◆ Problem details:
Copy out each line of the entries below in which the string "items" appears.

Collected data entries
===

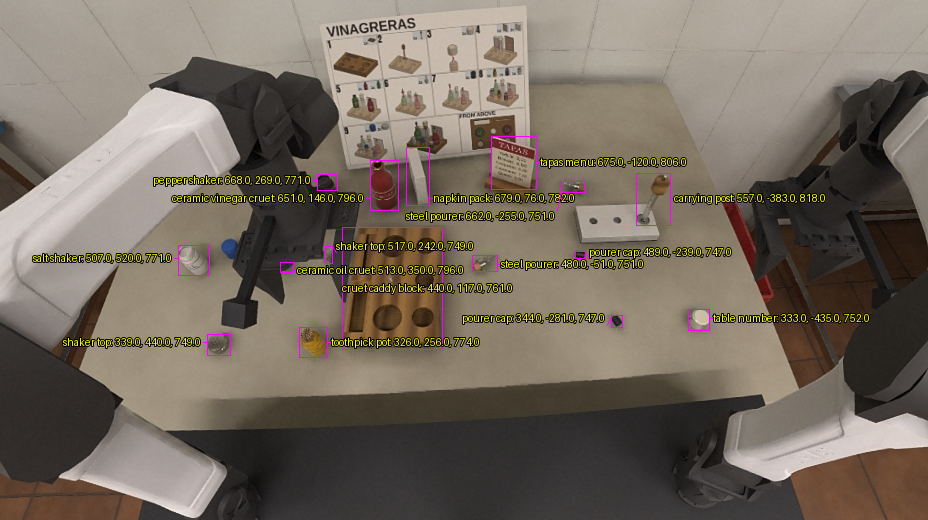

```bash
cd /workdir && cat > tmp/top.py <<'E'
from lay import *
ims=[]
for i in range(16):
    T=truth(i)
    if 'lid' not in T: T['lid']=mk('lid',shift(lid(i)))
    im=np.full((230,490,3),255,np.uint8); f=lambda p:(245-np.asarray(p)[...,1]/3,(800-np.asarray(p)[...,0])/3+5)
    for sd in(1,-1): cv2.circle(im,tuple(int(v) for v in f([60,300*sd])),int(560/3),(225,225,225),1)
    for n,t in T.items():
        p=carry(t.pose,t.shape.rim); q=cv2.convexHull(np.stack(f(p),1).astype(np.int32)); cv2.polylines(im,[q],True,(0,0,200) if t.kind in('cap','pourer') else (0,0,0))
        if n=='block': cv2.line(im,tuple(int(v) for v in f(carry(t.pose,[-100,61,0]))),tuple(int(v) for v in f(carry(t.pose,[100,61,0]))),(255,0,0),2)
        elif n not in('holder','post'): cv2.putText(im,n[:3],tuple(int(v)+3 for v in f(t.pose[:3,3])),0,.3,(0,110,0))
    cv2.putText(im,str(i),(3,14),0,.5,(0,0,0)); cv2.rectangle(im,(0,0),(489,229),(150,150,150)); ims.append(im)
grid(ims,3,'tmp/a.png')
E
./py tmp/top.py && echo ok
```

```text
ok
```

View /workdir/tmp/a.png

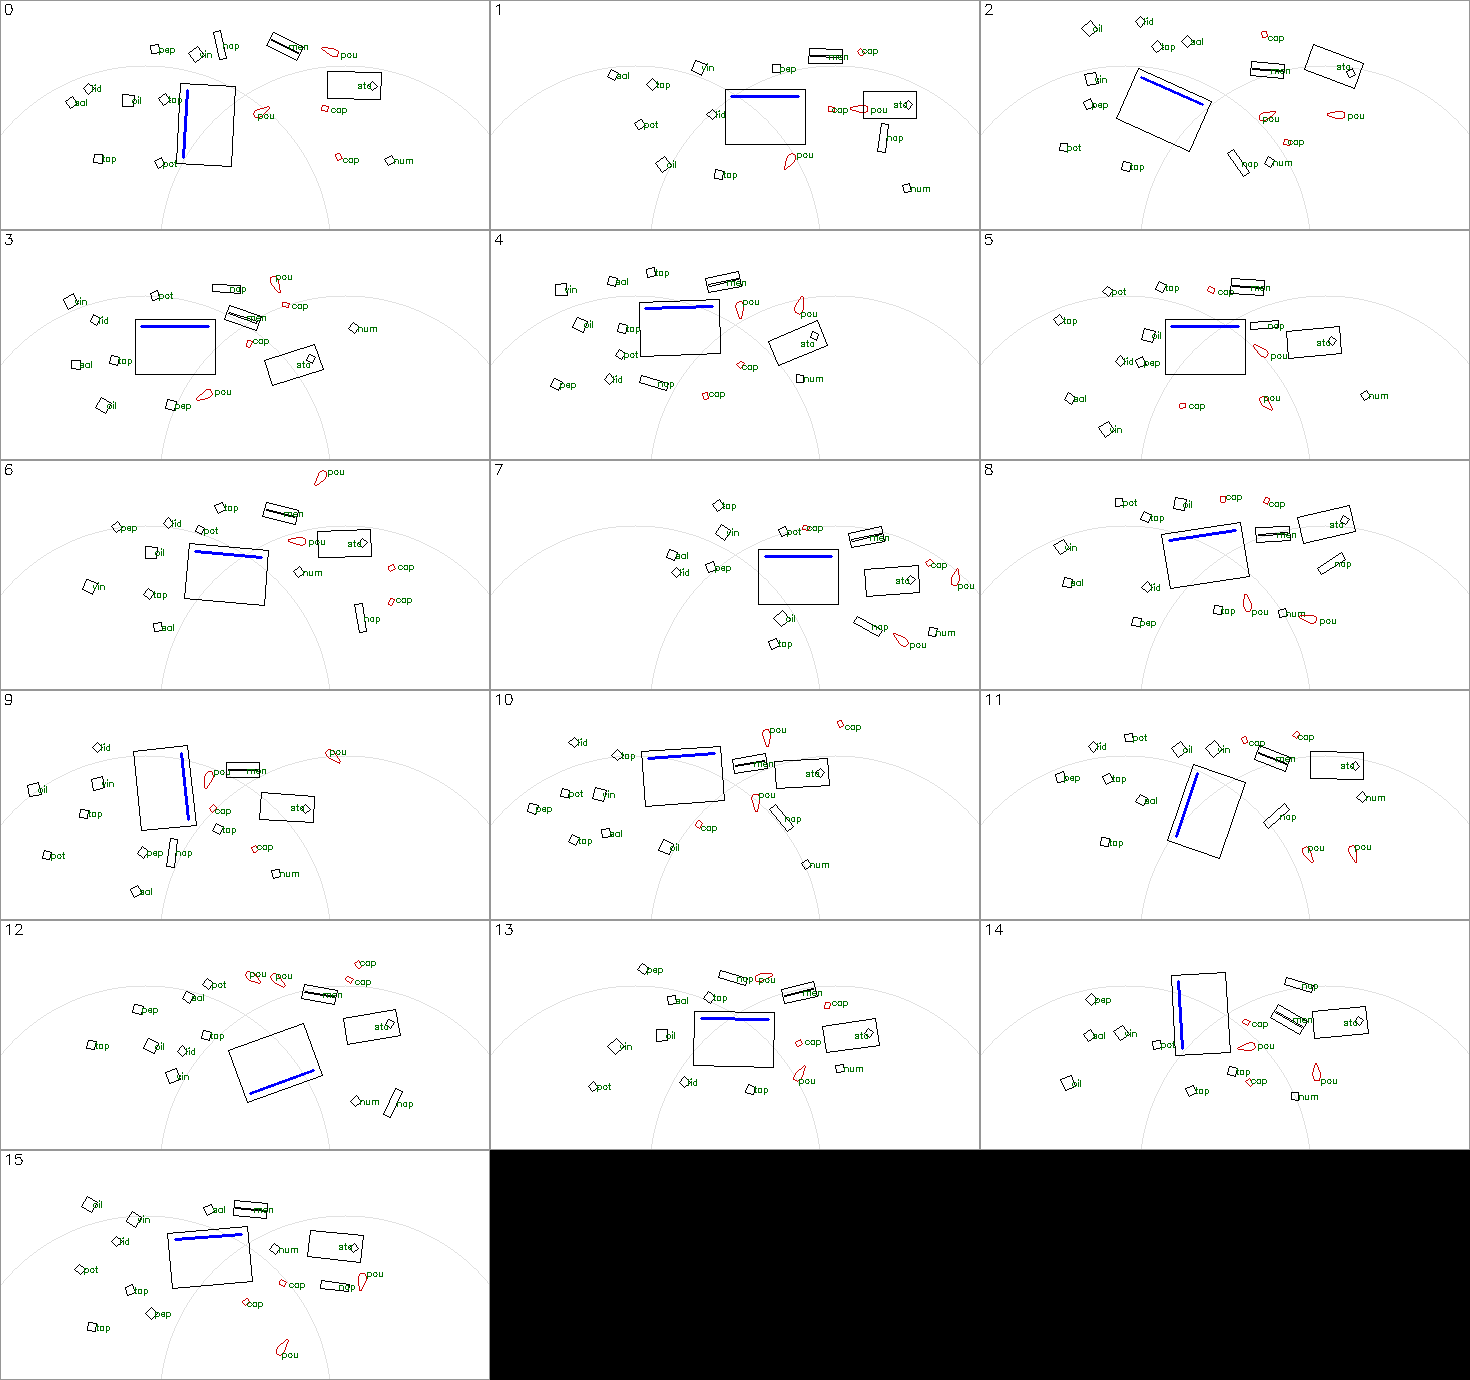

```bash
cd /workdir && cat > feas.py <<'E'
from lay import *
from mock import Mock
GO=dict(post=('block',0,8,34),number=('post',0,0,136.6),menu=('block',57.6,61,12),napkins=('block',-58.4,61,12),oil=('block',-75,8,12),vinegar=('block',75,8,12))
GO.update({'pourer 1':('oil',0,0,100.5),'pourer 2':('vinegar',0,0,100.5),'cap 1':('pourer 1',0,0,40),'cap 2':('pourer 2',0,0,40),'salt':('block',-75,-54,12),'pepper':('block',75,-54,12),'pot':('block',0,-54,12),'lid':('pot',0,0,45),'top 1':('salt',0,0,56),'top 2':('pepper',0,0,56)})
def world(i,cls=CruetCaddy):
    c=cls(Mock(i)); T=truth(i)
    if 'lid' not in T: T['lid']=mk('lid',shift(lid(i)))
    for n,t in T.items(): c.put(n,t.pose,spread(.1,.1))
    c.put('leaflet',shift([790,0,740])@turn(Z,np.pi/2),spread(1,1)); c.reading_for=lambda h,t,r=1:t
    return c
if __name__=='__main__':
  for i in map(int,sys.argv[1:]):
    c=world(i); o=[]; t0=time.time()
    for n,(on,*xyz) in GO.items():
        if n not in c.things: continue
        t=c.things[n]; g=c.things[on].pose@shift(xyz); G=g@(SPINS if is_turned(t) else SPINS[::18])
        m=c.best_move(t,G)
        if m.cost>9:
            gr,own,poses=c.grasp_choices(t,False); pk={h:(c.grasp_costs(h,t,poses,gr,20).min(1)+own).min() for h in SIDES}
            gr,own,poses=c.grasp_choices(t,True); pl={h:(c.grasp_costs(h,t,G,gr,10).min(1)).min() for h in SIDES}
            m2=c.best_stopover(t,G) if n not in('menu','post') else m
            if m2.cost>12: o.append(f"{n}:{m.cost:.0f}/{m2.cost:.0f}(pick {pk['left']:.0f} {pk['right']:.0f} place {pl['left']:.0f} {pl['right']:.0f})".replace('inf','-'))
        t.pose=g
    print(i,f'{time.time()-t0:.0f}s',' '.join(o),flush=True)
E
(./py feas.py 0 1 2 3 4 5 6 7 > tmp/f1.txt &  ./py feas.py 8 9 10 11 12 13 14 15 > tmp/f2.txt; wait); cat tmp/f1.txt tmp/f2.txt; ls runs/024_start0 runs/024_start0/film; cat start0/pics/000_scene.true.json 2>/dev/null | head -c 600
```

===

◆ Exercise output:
    for n,t in T.items():
    for n,t in T.items(): c.put(n,t.pose,spread(.1,.1))
    for n,(on,*xyz) in GO.items():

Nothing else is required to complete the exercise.